In it, Mr. Powell is likely to give hints over the central bank’s framework for tapering, or unwinding, the vast monetary support. To this end, the Fed has been injecting as much as $120 billion per month in asset purchases. The idea behind the extraordinary amounts of cash was to help the economy bounce back from the coronavirus crisis.
Also, market participants will be watching the latest jobs report on Friday. In other words, the nonfarm payrolls data will reveal how many new jobs were added in October.
What to Watch in the Markets?
The seemingly unstoppable rally of Tesla stock has propelled Elon Musk’s net worth to soar above $300 billion. That said, market participants will be closely monitoring the skyrocketing price of Tesla shares. On Thursday, Tesla pumped another 4%, adding to a weekly gain of almost 20%.
In turn, Tesla chief executive now commands a personal fortune of $302 billion according to the Bloomberg Billionaires Index. It took Elon Musk just a week to accumulate a staggering $50 billion to top $300 billion. As a result, he is $100 billion richer than the second person on the rich list, Amazon founder Jeff Bezos.
Economic Data Coming Up Today (EST times)

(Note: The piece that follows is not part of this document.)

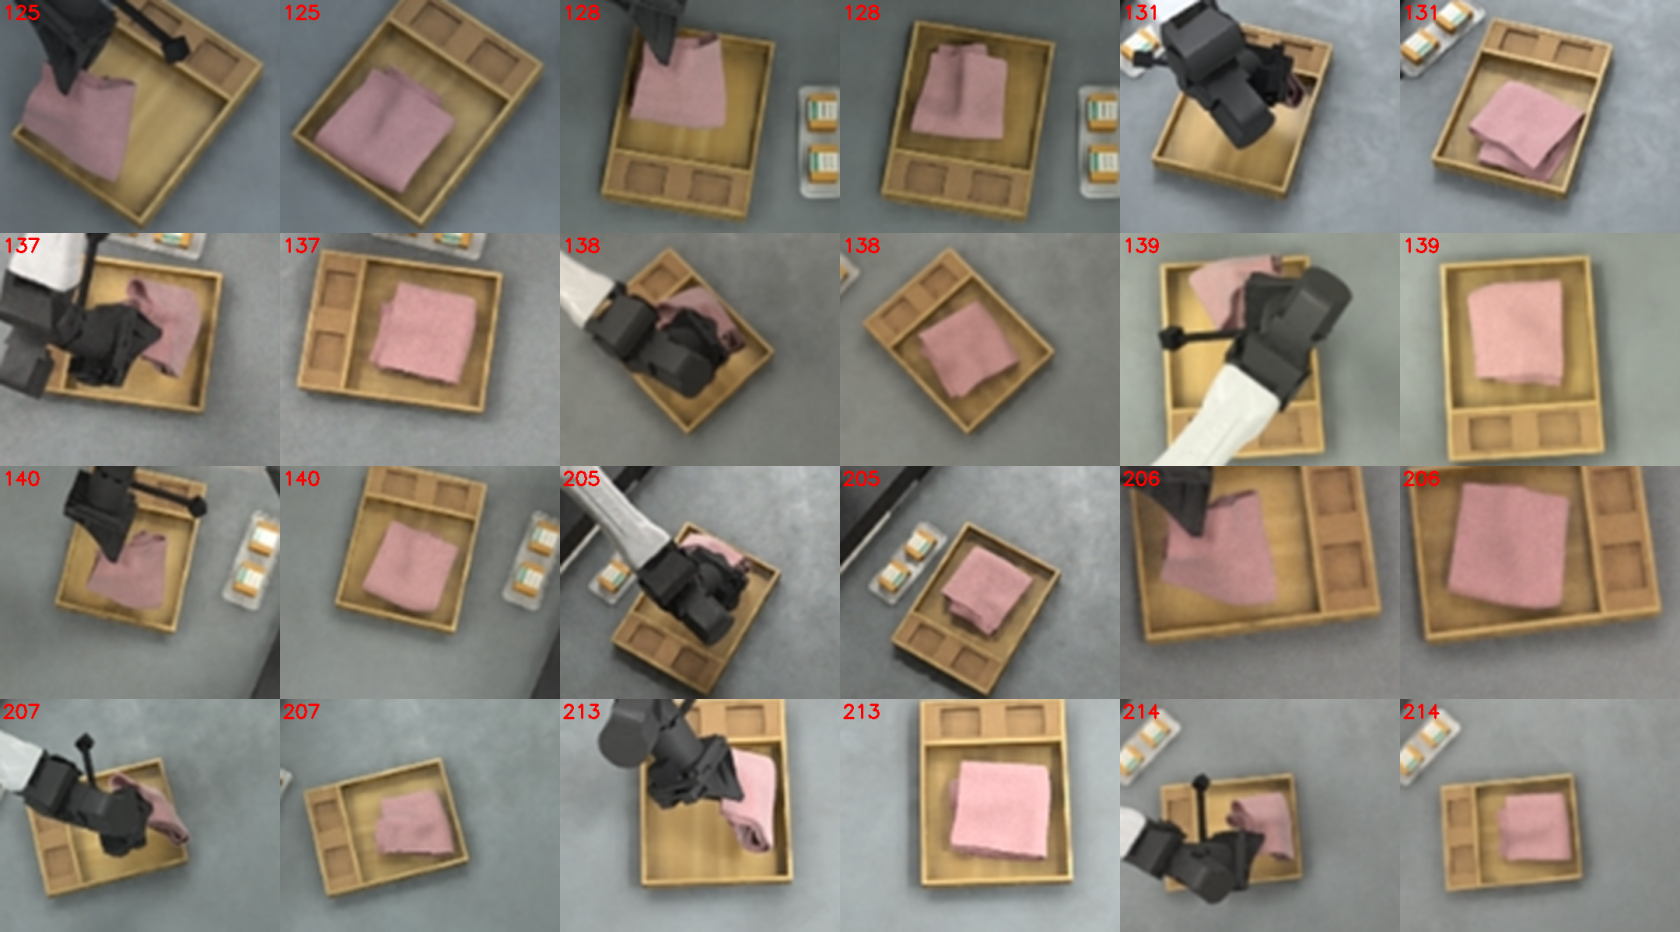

On Friday, forex traders will have a chance to play around with the volatility in the European currency. In particular, the EUR/USD is expected to see elevated swings as Europe reports its inflation numbers or CPI data. To be precise, Europe’s consumer price index report (CPI) for October will arrive at 05:00 am.
Later, Canada will report its GDP numbers for August at 08:30 am. This means heightened volatility in the Canadian dollar could be expected.